Über das Reifen eigener Werke

Eine Betrachtungsweise begründet auf eigener Erfahrung

Dieser Text richtet sich vor allem an Jungautoren und junge Leute, die die Feder schwingen

 

Wer hats noch nicht in Schreiberforen oder Büchern gelesen:
Ein gutes Werk muss reifen.
Es sollte für einige Zeit in der Schublade oder im *.doc vor sich hin stauben, ehe man wieder danach greift und es verbessert (oder verschlimmbessert - je nach dem).

Jut. Nun gehöre ich ... nee, Moment ... gehörte ich zu den eher ungeduldigen Menschen, welche die Evolution hat werden lassen.
Also habe ich als Jugendliche und junge Erwachsene geschrieben, was das Zeug hält. Immer wieder neue Ideen. Immer neue Ereignisse. Immer neue Konflikte. Immer neue Gefahren. Es existieren *.docs, die zusammengenommen um die 600 Seiten (12 Pt., einfacher Zeilenabstand, Times New Roman) füllen.

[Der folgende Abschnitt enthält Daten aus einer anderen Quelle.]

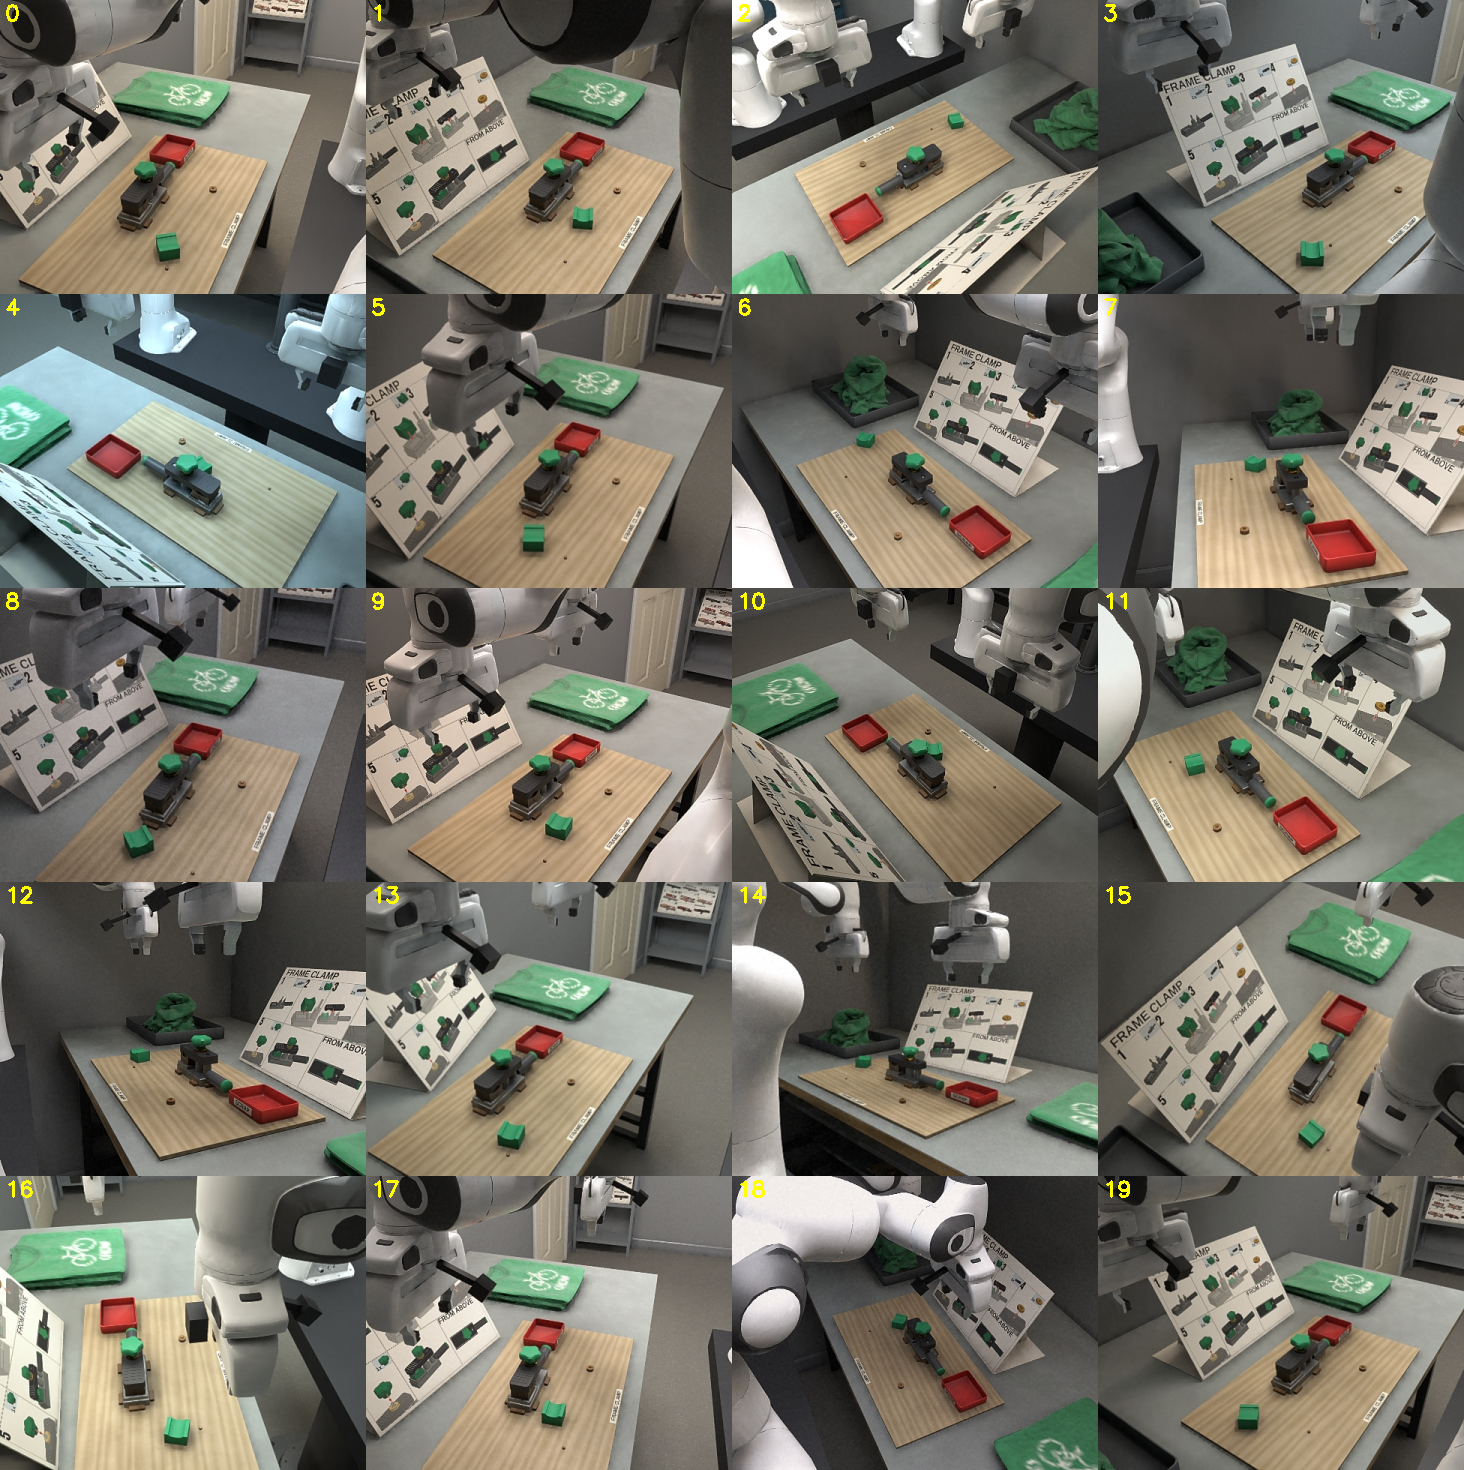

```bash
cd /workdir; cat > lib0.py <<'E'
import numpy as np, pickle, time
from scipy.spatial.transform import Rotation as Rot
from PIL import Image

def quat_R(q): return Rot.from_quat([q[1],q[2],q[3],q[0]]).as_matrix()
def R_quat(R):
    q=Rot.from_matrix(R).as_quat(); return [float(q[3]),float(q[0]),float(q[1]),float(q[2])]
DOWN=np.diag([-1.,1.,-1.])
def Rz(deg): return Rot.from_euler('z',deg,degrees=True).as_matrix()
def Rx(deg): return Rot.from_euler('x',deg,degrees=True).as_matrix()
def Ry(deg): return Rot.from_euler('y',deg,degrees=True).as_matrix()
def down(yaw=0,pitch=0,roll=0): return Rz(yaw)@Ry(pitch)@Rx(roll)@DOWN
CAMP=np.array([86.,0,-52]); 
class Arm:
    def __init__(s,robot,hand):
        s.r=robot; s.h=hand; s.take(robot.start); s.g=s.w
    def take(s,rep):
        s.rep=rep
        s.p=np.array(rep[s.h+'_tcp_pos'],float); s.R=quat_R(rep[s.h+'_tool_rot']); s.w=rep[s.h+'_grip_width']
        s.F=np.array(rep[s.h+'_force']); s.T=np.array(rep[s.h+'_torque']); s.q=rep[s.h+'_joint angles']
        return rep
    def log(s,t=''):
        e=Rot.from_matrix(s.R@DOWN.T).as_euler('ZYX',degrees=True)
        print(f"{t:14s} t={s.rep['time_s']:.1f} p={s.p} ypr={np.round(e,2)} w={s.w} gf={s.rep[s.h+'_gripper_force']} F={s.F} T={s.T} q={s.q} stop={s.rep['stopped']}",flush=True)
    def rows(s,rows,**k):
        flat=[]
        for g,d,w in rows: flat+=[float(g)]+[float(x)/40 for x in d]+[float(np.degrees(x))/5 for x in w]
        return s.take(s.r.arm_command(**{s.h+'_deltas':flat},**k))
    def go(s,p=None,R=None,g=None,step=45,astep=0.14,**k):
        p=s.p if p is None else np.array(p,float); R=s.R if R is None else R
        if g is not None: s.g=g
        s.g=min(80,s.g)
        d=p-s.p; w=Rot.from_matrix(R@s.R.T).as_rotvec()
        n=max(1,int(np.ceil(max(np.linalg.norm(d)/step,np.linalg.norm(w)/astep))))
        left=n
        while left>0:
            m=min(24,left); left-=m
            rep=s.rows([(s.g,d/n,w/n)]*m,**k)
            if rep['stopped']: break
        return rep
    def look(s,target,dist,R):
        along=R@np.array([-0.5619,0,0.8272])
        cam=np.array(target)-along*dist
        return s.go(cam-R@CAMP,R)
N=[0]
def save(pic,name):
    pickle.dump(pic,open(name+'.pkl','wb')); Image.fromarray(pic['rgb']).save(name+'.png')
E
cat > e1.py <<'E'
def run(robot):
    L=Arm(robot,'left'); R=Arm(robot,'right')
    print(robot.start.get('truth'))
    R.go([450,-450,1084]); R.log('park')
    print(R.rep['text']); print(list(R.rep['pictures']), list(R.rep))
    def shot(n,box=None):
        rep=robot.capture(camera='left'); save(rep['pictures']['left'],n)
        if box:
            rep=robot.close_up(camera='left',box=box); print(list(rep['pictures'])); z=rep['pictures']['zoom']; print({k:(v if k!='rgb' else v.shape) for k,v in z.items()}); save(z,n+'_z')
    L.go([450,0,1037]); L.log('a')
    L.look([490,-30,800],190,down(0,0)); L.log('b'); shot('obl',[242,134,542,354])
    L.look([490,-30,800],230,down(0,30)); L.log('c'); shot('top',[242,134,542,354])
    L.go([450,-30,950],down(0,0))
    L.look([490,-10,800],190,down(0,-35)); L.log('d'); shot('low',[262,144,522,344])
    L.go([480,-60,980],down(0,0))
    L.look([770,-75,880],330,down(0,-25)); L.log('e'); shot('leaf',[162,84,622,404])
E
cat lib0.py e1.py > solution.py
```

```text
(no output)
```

Angefangen hat alles (na, nicht alles, aber das, was nach wie vor in meinem Fokus liegt) vor nunmehr 18 Jahren (Stand: 2012) mit den roten Karo-Schulheften, die ich mit wachsender Begeisterung und Füllfederhalter zugeschrieben hatte. Elf an der Zahl. Nicht schlecht für nen Teenager, wie ich finde.

Dann gabs (bedingt durch’s Studium) eine längere Pause, die ab und an mal durch die eine oder andere schreibende Periode durchbrochen wurde.

Nunja. Dann habe ich mich vor zwei Jahren ernsthaft wieder mit den "Werken" befasst und seit dem bin ich am Ball geblieben.

Tjoah, was soll ich sagen?
Kennen Sie das Wort "Fremdschämen"? Das was mir beim ersten Lesen - nach Jahren - durch den Kopf ging, war eine extreme Form von "Eigenschämen" ^^
Nicht wegen der Geschichten an sich oder der Handlung. Die war soweit okay. Aber es haperte an allen anderen Ecken und Enden:
* Keine Gefühle --> keine Tiefe
* Handlung im Sekundentakt, ohne Pause
* exessive Nutzung von Superlativen (ich hatte eine Wolferl-Lese-Phase, die offenbar abgefärbt hatte. Schande auf mein Haupt.)
* Logik hatte ich der Action untergeordnet. (Ist doch klar: wenn ICH will, dass der Protagonist XY macht, dann hat der sich nicht mit Logik zu befassen ^^)

Daran gehörte dringendlich etwas geändert!

Also habe ich zweieierlei gemacht:

Die erste Geschichte wollte ich nicht allzusehr ändern, weil ich meinem jugendlichen "Ich" nicht zu sehr an den Karren fahren wollte.
Habe also
* die Orthographie verbessert (ich war mal Legastheniker - noch Fragen?)
* die Interpunktion soweit in den Griff bekommen, wie es mir möglich war
* Kapitel ergänzt
* Abschnitte gekürzt
* Versucht, fehlende Logik zu integrieren - oder gleich die Handlung des Protagonisten abgeändert.
* ... was man halt so macht, wenn man Korrektur liest.

Die Geschichten zwei und drei habe ich umgekrempelt.
* Bis auf die einleitenden Kapitel (die soweit okay waren und nur hier und dort Verbesserungen brauchten), habe ich alles neu geschrieben.

Alles! Radikal!
* bei Geschichte drei ging ich sogar soweit, dass ich aus zwei Seiten (TNR, 12p, einfach) 120 gemacht habe (TNR, 12p, eineinhalb). Und es funktioniert. Sehr viel besser als die ursprüngliche Version.


Was will ich mit dieser Selbstbeweihräucherung sagen?

Liebe Schreiberlinge, liebe Jungautoren, liebe Jugendliche:

Es lohnt sich, die Werke mal eine Weile (es muss ja nicht gleich ein Jahrzehnt sein) aus den Augen zu lassen (dran zu denken ist okay - das unterstützt den Reifungsprozess). Es lohnt sich - wenn ich die Ergebnisse Geschichte eins <-> Geschichte zwei und drei vergleiche - manchmal alles über Bord zu schmeißen und sich nur an der Erinnerung der Geschichte entlang zu hangeln.
Je größer der zeitliche Abstand, desto größer die eigene persönliche Entwicklung --> desto intensiver das Ergebnis.